What is SACK
SACK (Selective Acknowledgment) lets TCP acknowledge non-contiguous data — telling the sender exactly which packets arrived so only the missing ones need to be retransmitted.
What is the problem without SACK?
Standard TCP acknowledgments are cumulative: an ACK for byte 5000 means "I've received everything up to byte 5000." If the sender transmitted bytes 1–10000 and the packet containing bytes 3001–4000 was lost, the receiver can only ACK up to byte 3000 — even though bytes 4001–10000 arrived fine.
Without SACK, the sender has limited options. It can retransmit just the missing segment and hope it guessed right, or it can retransmit everything from byte 3001 onward — wasting bandwidth resending data the receiver already has. When multiple packets are lost, this gets worse quickly.
How does SACK work?
During the TCP handshake, both sides negotiate SACK support using a TCP option. Once enabled, the receiver can include SACK blocks in its ACKs — pairs of byte ranges indicating which data arrived out of order.
For example: "I've received everything up to byte 3000 (cumulative ACK), and I also have bytes 4001–7000 and 8001–10000 (SACK blocks)." The sender now knows exactly which segments are missing: 3001–4000 and 7001–8000. It retransmits only those two segments.
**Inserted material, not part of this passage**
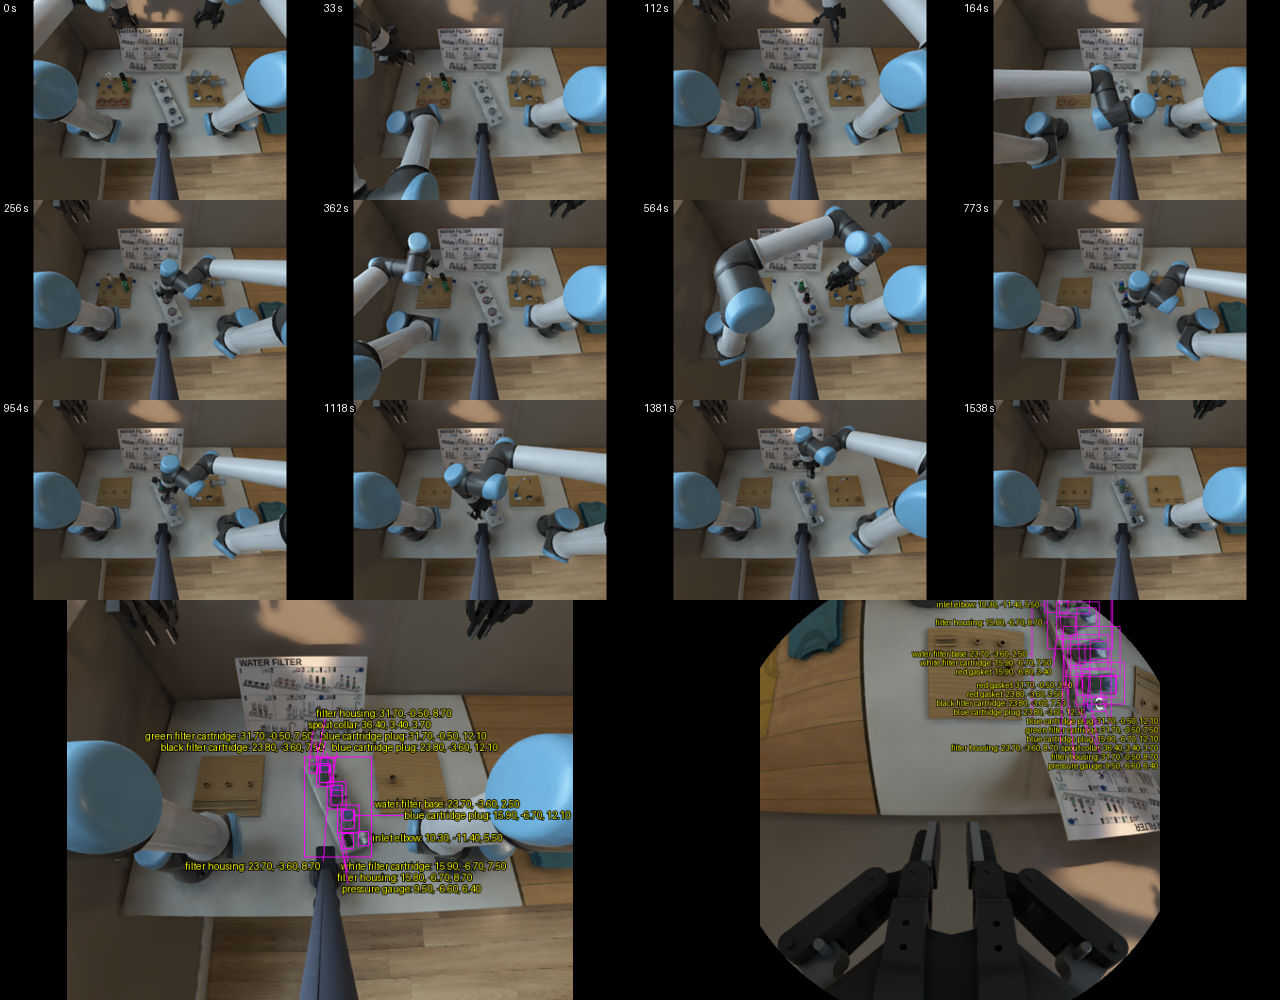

How do you see it in captures?
In tcpdump or Wireshark, SACK appears as a TCP option on ACK packets: sack 1 {4001:7000}. SACK-permitted appears in the SYN/SYN-ACK during the handshake.
Why it matters
SACK is enabled by default on every modern operating system and is critical for performance on lossy networks. Without it, a single burst of packet loss can trigger retransmission of large amounts of data the receiver already has, wasting bandwidth and increasing recovery time. With SACK, TCP precisely targets only the gaps.